Some of the new provisions could be challenging for retailers, Studley said.
'Economic crisis will go on'
Whitmer announced her initial "Stay Home, Stay Safe" order on March 23. The order, which took effect March 24, requires most businesses to limit their operations unless they are involved with "critical infrastructure."
The order has now been in effect for 16 days. Over that time, the number of COVID-19 cases and deaths have climbed in Michigan, which ranks third among all states for confirmed cases and deaths.
As of Thursday, the state had 21,504 confirmed cases of COVID-19 and 1,076 deaths. However, the number of new cases reported Thursday was a nine-day low for new cases in a 24-hour period. And some Republicans have called on Whitmer to begin loosening restrictions on businesses as the state sees record spikes in unemployment claims.
State Rep. Jim Lower, R-Greenville, said exempting lawn care and nursery operations from the stay-at-home requirements "would be a step toward normalcy for a portion of Michigan residents who are struggling to pay bills, rent and mortgages because they have been put out of work."
But it could be a while before the Legislature can have a direct say in the matter. On Tuesday, lawmakers extended the governor's emergency declaration by 23 days to April 30. The declaration gives the governor power to take unilateral steps to combat the virus.
The governor has the power to issue a stay-at-home order past the April 30 expiration date set by the Legislature. However, the order would no longer be in effect if lawmakers let the emergency declaration expire on April 30, said Gideon D'Assandro, spokesman for the House Republicans.

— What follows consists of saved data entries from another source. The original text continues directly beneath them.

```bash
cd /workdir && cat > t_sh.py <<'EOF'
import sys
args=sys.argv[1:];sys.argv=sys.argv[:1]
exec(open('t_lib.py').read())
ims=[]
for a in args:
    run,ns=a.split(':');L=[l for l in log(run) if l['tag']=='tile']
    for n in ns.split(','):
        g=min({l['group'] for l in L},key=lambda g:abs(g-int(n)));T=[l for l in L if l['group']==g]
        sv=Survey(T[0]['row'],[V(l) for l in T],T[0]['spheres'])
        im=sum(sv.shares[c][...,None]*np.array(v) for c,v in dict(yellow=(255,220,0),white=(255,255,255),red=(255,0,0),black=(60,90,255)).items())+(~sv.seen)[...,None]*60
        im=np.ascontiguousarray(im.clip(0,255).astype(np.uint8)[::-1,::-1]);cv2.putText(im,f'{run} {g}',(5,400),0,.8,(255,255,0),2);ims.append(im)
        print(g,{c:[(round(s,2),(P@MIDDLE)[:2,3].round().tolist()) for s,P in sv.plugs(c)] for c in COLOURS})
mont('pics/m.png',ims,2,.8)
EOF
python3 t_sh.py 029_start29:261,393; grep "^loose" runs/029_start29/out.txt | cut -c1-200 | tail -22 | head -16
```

Stephen Hawes, an epidemiology professor at the University of Washington, cautioned Wednesday that lifting population-based interventions aimed at limiting the spread of the virus early, like a stay-at-home order, could result in future upticks in case numbers.
That "will be the challenge for policy-makers moving forward as populations begin to experience a decline of infections and deaths," Hawes said.
Whitmer cautioned Thursday that if the state doesn't "get the health crisis under control, the economic crisis will go on and on and on." She noted Singapore was considered the "gold standard" for combating COVID-19.
"But then they stopped, and now they've got a second wave," Whitmer said. "That would be the most devastating thing for our state.
"If we think that on April 30, that we just flip a switch and life returns to how it was — it's not going to be how it was. We just all have to kind of come to terms with that, and that's the harsh truth."